I love tools! Tools allow a musician to build their talent base and sound better. There are many tools we can learn to use that will make you a better musician when you use them the right way. A metronome is one of them.
The metronome is a small box that gives you the beat or tempo for a song. If a song has a listed tempo or speed, a metronome will tell you how fast the song is to be played. Often, this tempo will need to be worked towards, practicing at slower tempos and eventually reaching the desired tempo.
A metronome can be an invaluable tool for practice for any musician.
The idea is to start off at a tempo that you can play the song or selection at, and then slowly move the tempo faster to get it up to the intended speed, but the key word is slowly.
Too many musicians attempt to speed up to tempo in a few minutes, but often a difficult passage can take weeks to move up, if done correctly. The idea is to teach your fingers where they need to go first. That's what you do when you are practicing. You are teaching your fingers what the sequence of notes is. You also need to remember good finger technique and stay close, without hammering the keys so the sound remains smooth and musical.
A metronome can really assist in learning difficult passages of music, but also helps when preparing for performance of any song.
I have seen students play fast through the "boring" parts and then slow down, way below tempo, for the hard parts, and actually think they just practiced the song. What they did was practice playing music with NO meter or tempo. They actually hurt themselves more than helped themselves by making permanent, bad counting.
Timing is an important part of music too. Think about this: You can play all the right notes, but if you play them at the wrong time, it sounds like you played all wrong notes.
My favorite metronome is the Korg KDM-2 digital, long battery life, loud with volume control, good visual tempo lights on top and tap in tempo options. Korg thought the KDM-2 through nicely, and this metronome has all the features you will really ever need.
Another favorite is the small Seiko DM50L metronome. I love the compact size and ability to clip it to a music stand so it can be heard and seen right where you need it to be. If you need to move your music supplies around a lot when rehearsing, this little metronome might work better for your needs.

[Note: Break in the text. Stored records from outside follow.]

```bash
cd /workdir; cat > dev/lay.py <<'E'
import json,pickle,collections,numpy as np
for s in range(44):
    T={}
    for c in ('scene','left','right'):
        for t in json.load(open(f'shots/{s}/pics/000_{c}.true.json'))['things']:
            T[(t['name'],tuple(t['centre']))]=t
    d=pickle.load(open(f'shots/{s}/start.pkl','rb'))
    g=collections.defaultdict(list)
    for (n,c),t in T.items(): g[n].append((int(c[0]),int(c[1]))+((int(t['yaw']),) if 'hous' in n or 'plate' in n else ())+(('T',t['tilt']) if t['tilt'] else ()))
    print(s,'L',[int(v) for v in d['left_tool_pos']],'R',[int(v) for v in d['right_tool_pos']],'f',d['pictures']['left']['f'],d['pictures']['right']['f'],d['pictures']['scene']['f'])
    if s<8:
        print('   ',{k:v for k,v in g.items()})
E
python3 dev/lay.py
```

There are a number of inexpensive little metronomes available today and the important features are pretty basic. Can you read it and see it? Is it really easy to use? I like volume control on the audible click with the option of loud, because a saxophone is pretty loud. I really appreciate the blinking light option and prefer it to be colored and bright to see.
Beyond that, the extras just cover more bases and make the metronome more useful in a greater variety of musical settings. The bottom line is: timing matters—tempo is important! A metronome can be a very helpful tool in learning new music, working on difficult musical passages, and preparation for performance of your music.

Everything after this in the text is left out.